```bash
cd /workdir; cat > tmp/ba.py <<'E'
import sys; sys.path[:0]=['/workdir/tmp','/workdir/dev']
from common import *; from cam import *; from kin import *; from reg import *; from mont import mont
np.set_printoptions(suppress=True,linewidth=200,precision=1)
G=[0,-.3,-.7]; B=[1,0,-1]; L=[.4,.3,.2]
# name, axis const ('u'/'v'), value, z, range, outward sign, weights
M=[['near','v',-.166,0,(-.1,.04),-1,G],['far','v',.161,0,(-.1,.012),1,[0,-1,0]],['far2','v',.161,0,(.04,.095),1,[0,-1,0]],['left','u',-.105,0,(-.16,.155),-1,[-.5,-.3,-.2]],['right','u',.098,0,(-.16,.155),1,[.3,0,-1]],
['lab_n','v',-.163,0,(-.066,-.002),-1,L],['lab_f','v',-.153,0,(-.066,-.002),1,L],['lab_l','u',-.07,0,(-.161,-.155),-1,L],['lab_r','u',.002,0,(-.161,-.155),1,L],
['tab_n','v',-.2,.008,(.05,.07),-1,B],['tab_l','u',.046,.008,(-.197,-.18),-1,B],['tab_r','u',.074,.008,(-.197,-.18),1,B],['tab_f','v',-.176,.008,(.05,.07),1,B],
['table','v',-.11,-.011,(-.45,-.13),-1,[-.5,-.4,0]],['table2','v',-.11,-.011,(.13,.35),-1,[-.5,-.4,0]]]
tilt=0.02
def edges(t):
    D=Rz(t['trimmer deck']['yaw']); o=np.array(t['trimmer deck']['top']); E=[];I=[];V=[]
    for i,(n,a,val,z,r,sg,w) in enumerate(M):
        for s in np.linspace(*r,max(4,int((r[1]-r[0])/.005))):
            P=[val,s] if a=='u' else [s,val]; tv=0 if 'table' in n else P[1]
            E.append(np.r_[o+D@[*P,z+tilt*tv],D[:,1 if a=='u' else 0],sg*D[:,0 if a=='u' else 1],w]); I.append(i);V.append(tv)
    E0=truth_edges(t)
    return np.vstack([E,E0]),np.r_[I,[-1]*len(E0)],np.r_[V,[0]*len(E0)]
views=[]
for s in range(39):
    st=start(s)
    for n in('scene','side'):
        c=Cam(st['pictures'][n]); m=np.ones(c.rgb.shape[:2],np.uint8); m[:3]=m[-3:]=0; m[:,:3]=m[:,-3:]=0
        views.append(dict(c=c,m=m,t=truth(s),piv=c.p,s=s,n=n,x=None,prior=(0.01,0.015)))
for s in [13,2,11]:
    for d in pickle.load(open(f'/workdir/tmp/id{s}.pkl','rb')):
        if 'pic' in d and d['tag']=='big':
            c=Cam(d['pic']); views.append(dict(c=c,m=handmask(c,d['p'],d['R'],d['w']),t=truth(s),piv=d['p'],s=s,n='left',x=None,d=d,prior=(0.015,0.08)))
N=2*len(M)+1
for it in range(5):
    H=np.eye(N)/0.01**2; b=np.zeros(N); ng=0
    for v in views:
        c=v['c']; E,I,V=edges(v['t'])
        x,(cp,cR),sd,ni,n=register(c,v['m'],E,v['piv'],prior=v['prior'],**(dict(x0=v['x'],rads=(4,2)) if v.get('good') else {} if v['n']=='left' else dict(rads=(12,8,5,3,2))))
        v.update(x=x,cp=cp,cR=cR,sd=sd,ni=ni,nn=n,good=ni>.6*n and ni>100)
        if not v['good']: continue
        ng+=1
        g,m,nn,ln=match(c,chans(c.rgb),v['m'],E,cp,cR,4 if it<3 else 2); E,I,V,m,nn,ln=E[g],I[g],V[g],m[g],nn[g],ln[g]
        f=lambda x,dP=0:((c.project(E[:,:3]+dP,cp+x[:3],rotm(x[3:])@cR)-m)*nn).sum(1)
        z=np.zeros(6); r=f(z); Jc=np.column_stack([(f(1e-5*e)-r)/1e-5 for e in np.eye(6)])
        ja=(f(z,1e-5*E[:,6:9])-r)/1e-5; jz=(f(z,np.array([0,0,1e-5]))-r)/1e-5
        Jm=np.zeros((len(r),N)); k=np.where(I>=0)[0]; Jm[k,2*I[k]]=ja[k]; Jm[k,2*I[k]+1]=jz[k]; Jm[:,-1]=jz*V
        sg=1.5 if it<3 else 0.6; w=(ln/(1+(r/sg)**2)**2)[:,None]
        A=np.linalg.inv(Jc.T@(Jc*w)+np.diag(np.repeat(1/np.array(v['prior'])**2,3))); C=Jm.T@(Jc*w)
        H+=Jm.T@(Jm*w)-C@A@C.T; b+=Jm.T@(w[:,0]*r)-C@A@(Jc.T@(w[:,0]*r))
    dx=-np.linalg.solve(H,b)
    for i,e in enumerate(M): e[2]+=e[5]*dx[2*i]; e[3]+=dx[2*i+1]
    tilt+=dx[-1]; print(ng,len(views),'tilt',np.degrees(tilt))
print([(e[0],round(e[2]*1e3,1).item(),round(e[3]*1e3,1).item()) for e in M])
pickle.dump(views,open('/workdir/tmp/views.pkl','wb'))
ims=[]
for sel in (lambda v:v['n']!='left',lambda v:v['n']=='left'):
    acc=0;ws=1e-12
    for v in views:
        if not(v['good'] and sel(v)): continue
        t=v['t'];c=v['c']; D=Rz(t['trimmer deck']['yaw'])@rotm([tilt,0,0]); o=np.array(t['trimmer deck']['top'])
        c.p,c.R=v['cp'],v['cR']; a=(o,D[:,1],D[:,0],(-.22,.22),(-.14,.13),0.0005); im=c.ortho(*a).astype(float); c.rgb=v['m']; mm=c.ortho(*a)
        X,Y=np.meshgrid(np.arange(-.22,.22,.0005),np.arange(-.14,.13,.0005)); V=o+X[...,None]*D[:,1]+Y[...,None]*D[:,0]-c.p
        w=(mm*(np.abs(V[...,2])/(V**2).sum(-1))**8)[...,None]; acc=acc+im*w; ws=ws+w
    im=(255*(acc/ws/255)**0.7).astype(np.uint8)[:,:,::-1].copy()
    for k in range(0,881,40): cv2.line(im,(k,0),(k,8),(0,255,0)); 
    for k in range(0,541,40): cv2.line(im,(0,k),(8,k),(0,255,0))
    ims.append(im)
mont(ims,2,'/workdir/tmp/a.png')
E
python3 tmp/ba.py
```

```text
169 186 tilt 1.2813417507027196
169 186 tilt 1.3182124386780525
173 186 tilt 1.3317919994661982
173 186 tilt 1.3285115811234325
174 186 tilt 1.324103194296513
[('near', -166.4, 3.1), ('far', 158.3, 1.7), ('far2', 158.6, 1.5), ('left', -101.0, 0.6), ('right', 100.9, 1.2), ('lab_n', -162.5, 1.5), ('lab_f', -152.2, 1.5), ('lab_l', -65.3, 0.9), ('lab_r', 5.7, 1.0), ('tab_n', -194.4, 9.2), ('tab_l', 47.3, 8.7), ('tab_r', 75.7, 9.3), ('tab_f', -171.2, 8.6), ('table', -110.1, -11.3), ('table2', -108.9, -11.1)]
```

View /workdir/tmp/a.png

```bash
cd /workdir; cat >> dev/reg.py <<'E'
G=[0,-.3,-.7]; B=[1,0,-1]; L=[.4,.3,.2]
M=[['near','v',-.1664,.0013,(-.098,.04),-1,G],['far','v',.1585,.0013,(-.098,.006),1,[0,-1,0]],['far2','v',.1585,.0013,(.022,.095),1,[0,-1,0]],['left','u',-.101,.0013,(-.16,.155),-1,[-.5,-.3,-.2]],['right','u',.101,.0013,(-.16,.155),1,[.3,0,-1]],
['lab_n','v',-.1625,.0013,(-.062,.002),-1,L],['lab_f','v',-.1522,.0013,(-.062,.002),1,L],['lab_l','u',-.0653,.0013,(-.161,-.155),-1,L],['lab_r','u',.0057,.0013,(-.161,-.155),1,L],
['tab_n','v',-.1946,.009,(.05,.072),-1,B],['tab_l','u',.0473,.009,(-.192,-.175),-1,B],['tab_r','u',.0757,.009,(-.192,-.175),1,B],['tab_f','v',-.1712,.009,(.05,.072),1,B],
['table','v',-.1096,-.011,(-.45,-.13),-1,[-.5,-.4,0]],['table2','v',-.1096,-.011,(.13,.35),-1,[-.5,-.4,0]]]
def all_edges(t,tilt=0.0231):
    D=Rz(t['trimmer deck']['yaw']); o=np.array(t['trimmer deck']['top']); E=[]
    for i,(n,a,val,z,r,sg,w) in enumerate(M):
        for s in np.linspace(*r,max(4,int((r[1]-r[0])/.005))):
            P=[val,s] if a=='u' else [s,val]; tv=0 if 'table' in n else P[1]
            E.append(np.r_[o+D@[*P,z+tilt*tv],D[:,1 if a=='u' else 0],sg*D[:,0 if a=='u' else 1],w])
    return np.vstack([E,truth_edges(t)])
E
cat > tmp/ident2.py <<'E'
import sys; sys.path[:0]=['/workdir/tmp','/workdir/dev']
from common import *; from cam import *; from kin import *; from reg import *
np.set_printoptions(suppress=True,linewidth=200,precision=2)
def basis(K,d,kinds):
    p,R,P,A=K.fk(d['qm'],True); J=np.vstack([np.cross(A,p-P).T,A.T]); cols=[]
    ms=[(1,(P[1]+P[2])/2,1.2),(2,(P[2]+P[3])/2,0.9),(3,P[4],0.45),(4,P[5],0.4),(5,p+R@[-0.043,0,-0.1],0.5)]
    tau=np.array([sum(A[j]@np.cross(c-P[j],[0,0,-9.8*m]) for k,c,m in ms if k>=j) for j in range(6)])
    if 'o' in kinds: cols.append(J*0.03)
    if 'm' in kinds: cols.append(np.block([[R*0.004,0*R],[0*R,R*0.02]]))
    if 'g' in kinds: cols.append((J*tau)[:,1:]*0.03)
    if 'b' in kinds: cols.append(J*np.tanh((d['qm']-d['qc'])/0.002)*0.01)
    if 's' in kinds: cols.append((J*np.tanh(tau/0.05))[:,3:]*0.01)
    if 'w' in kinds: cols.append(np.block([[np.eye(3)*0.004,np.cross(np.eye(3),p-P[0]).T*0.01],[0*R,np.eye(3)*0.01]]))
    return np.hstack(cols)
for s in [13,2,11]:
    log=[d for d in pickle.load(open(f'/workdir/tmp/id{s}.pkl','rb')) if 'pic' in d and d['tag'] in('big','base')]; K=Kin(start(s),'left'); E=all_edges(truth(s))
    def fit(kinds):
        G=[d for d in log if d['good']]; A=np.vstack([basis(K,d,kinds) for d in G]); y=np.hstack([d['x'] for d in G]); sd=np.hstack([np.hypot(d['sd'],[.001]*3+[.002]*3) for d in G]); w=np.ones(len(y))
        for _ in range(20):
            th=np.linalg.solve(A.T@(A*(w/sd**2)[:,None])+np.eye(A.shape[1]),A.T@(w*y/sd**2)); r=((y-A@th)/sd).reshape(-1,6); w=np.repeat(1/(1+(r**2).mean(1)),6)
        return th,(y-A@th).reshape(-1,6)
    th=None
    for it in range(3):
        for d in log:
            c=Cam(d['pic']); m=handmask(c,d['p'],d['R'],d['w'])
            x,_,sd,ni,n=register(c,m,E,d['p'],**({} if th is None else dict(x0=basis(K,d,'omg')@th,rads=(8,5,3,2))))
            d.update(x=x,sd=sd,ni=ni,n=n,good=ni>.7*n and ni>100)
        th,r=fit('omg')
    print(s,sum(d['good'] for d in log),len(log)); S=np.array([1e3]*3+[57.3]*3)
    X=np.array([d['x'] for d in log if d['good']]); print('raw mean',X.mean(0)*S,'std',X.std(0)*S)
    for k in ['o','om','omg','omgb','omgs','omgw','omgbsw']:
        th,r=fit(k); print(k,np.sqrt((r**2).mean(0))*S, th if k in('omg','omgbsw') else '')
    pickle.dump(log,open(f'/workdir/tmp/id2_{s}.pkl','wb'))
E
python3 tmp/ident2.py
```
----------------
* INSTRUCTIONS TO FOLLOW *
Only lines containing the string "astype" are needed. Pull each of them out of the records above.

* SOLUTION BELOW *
        c.p,c.R=v['cp'],v['cR']; a=(o,D[:,1],D[:,0],(-.22,.22),(-.14,.13),0.0005); im=c.ortho(*a).astype(float); c.rgb=v['m']; mm=c.ortho(*a)
    im=(255*(acc/ws/255)**0.7).astype(np.uint8)[:,:,::-1].copy()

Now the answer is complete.